Let’s face it: our healthcare system was not prepared for COVID-19. From skyrocketing numbers of admissions to emergency and intensive care units to plummeting critical supplies, constant misinformation, and inconsistent testing, we have been taken by surprise.
Before COVID-19, our healthcare system was already bending under the weight of the epidemic of type 2 diabetes, hypertension, heart disease and other chronic conditions that were common indicators of higher deaths from COVID-19. These diseases affect over 129 million Americans and claim more than 1.7 million lives each year – more than double the number of deaths the pandemic claimed in the United States.
The Biden administration recently announced plans to invest more than $ 7 billion from the American Rescue Plan to improve public health infrastructure through training and recruitment. As preventive medicine physicians, we thank the administration for this proactive effort, but caution that unless these efforts are focused on educating public health and clinical staff responsible for tackling chronic disease epidemics, our systems and our communities will not be ready for the next disaster is when, not if, it will happen.

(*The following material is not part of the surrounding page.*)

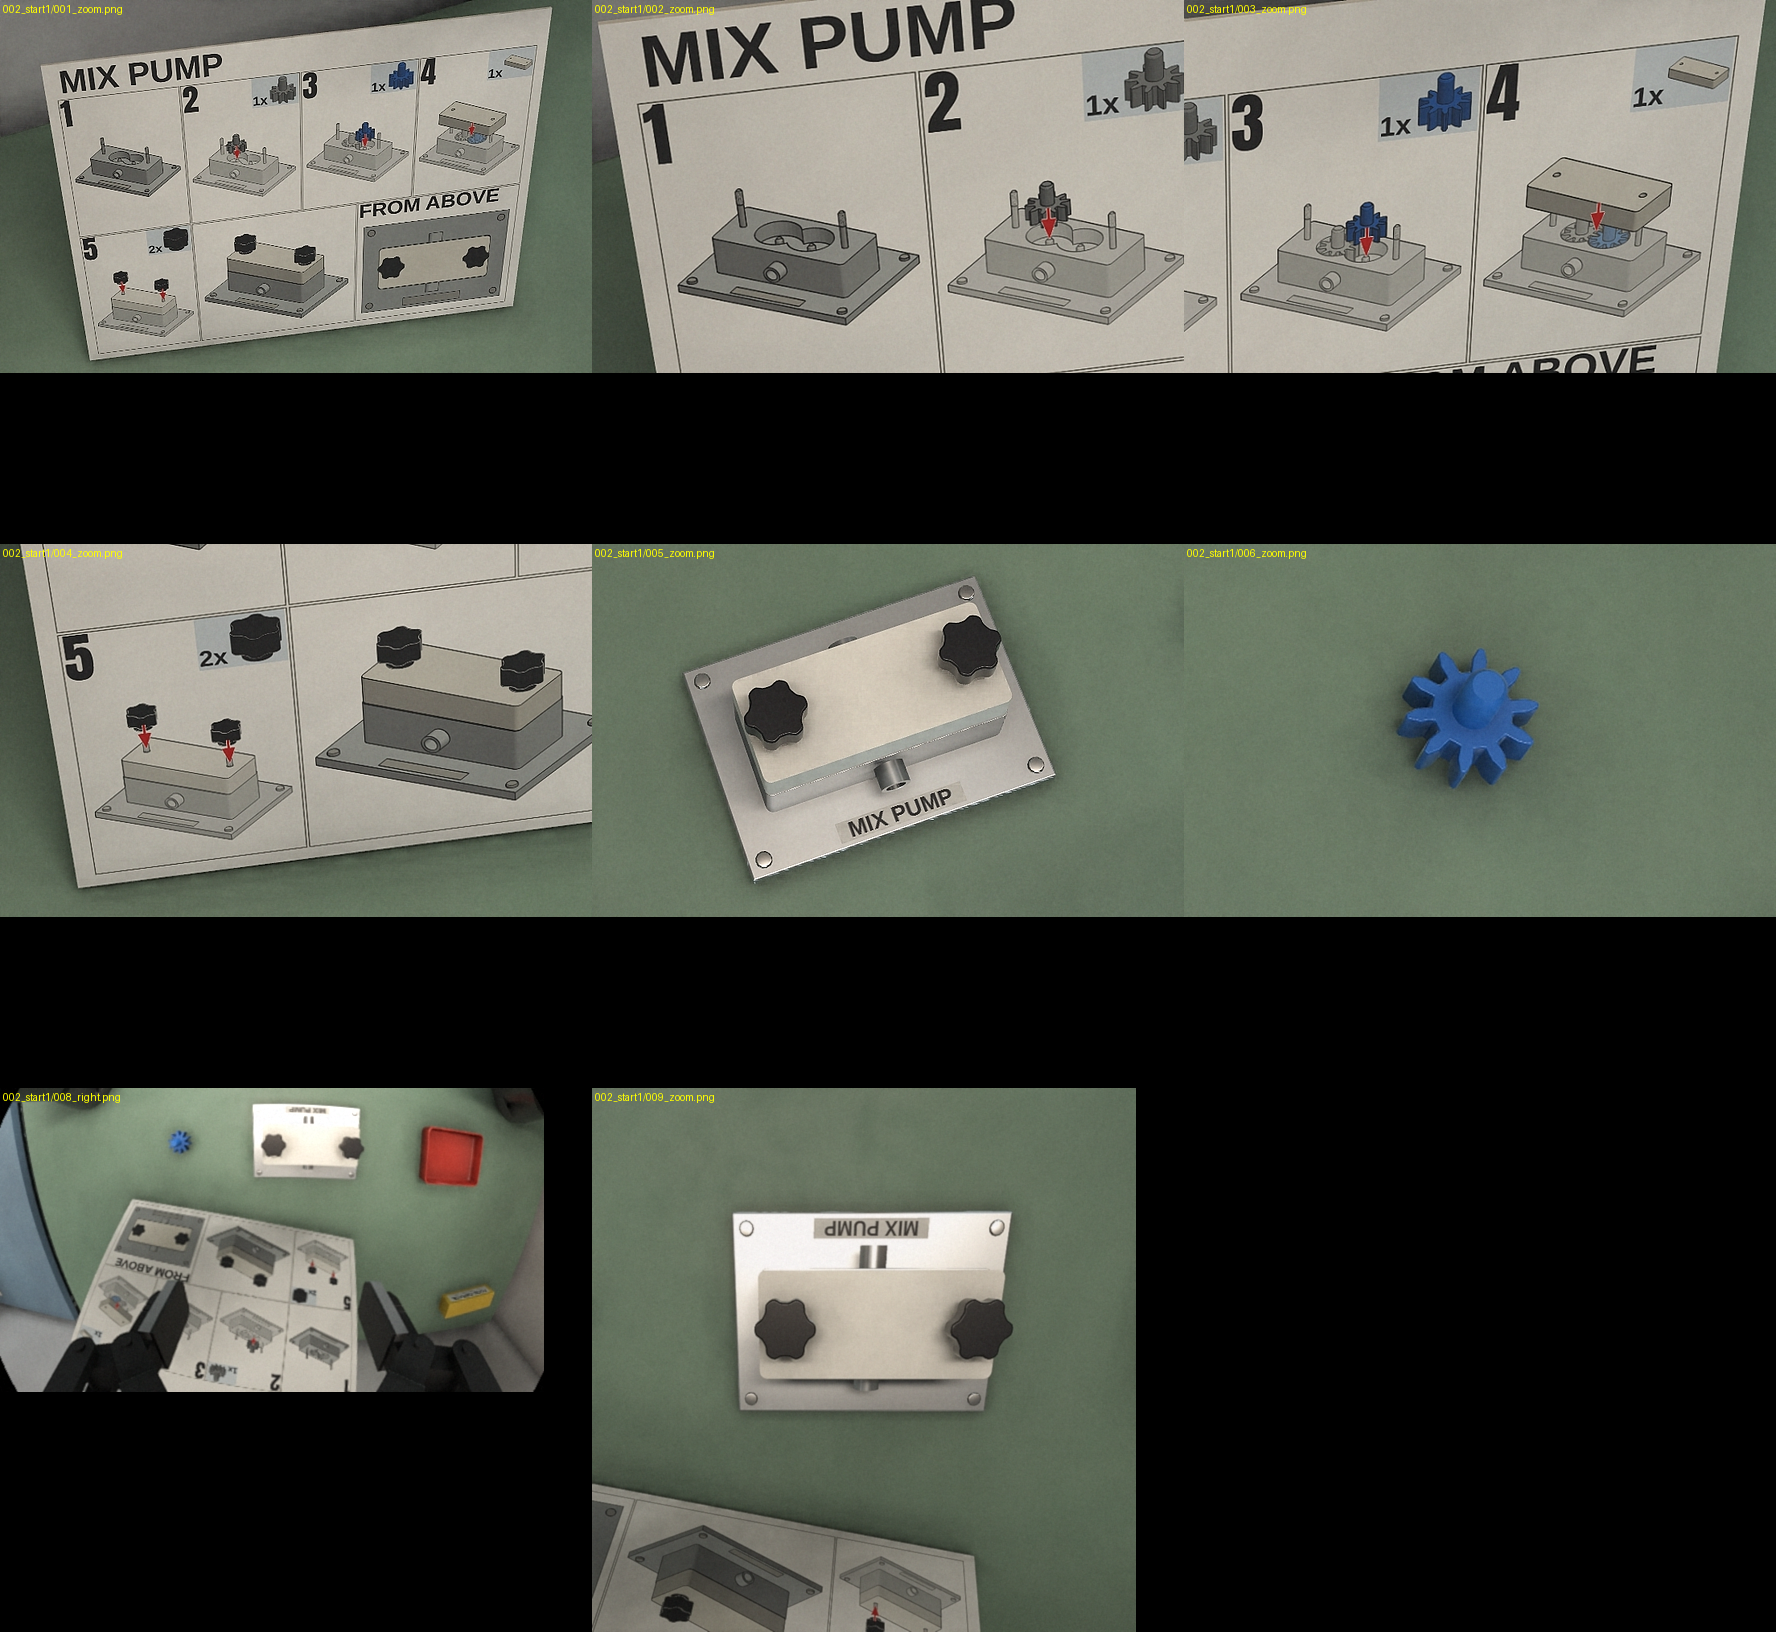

To effectively achieve the goal of improving public health infrastructure, this one-off cash flow must be coupled with long-term strategic investment in medical leaders trained in public health, including preventive medicine doctors. The American College of Preventive Medicine encourages hospital and health system administrators, public health officials, and clinical consultants to invest in the development of medical staff with unique training in both clinical and public health.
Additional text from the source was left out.